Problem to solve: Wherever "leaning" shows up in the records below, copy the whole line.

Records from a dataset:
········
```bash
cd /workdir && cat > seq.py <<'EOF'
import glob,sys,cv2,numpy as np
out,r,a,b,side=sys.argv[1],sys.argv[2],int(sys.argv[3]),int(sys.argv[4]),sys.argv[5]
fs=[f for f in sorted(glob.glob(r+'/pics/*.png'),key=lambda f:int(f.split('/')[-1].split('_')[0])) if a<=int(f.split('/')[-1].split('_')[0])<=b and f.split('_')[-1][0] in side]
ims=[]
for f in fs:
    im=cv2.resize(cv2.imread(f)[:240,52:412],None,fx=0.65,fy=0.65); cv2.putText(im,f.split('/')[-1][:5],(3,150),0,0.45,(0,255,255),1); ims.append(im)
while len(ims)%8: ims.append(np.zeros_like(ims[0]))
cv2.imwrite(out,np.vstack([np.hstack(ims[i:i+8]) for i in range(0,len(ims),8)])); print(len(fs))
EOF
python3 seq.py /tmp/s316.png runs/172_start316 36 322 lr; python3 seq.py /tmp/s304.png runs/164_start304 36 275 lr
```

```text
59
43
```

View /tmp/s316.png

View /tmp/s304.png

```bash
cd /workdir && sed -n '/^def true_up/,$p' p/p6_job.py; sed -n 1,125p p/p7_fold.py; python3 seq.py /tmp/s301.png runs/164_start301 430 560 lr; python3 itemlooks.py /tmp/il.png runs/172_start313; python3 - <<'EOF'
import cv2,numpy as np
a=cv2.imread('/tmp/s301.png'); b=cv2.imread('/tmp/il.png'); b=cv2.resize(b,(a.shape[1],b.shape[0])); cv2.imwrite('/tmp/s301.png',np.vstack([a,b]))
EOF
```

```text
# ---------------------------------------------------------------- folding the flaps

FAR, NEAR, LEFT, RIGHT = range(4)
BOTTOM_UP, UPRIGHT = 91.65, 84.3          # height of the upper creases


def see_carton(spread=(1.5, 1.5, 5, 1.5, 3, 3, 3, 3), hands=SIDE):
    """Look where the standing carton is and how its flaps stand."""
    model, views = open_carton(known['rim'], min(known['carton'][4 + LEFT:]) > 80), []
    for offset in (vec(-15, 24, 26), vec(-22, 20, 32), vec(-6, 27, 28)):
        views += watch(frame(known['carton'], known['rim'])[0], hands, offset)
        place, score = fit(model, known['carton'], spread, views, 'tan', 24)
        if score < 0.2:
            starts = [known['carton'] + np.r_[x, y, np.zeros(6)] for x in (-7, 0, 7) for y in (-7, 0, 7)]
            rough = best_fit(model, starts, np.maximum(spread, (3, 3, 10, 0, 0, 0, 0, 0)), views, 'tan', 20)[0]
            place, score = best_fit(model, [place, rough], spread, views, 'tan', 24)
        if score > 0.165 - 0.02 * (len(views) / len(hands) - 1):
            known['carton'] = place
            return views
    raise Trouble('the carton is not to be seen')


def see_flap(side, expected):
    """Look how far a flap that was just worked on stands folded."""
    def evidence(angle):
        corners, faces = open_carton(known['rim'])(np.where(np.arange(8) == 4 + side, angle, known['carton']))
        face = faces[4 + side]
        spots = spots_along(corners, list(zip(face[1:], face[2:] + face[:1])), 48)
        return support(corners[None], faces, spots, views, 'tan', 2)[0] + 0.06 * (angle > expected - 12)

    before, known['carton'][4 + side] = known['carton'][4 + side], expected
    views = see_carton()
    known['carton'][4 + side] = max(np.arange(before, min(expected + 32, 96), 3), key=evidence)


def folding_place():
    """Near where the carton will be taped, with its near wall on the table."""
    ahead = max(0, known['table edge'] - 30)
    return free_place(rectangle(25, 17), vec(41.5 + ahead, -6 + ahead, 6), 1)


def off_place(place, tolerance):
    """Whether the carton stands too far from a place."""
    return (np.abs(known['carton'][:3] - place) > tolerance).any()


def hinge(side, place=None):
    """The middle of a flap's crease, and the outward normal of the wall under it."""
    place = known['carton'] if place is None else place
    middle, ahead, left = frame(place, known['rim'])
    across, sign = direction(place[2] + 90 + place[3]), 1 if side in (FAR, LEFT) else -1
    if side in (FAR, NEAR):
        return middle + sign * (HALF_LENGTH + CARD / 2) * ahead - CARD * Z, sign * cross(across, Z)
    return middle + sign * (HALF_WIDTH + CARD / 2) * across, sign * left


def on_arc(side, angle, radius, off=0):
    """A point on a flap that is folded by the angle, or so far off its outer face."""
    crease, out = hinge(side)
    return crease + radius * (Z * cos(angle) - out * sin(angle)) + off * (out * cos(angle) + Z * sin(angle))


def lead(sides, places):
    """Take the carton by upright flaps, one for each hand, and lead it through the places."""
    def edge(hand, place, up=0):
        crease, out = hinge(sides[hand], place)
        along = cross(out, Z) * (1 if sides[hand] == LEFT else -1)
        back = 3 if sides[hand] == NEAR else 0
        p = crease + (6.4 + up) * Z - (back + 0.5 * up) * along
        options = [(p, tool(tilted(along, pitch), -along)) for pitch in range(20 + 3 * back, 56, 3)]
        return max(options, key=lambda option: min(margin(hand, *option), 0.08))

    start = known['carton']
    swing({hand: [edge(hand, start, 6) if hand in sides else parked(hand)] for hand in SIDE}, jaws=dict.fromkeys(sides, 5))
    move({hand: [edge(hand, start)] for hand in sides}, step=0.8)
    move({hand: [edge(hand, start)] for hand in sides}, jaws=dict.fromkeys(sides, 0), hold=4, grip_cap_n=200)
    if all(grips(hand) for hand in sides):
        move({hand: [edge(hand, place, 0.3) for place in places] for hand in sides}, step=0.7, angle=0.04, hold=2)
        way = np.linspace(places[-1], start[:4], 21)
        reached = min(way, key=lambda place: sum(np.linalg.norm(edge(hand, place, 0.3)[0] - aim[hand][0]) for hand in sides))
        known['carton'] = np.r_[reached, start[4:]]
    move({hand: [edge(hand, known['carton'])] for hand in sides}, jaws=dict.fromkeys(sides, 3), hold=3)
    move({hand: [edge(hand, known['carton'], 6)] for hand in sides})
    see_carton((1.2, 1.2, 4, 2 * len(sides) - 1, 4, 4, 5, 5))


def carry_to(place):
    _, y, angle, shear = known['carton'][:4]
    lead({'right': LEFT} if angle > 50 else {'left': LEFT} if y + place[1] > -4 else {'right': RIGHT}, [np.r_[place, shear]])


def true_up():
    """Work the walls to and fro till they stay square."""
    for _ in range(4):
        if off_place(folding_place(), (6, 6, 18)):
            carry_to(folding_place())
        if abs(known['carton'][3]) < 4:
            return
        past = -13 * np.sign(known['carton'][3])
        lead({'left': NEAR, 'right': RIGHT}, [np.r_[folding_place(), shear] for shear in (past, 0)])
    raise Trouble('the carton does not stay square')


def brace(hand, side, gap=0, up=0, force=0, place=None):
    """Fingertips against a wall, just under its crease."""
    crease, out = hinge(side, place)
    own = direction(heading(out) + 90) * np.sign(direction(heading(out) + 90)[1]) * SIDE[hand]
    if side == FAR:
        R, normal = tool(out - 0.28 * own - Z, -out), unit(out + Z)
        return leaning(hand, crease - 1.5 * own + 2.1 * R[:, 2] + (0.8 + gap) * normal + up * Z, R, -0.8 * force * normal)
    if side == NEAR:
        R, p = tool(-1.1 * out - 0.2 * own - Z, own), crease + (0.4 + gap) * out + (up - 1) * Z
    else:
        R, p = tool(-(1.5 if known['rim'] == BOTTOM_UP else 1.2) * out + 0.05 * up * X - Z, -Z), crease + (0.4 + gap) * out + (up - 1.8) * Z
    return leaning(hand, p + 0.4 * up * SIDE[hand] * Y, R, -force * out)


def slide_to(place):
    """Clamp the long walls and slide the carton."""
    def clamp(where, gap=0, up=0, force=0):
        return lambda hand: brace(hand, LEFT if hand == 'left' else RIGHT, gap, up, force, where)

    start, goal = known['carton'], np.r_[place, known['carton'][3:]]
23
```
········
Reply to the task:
        return leaning(hand, crease - 1.5 * own + 2.1 * R[:, 2] + (0.8 + gap) * normal + up * Z, R, -0.8 * force * normal)
    return leaning(hand, p + 0.4 * up * SIDE[hand] * Y, R, -force * out)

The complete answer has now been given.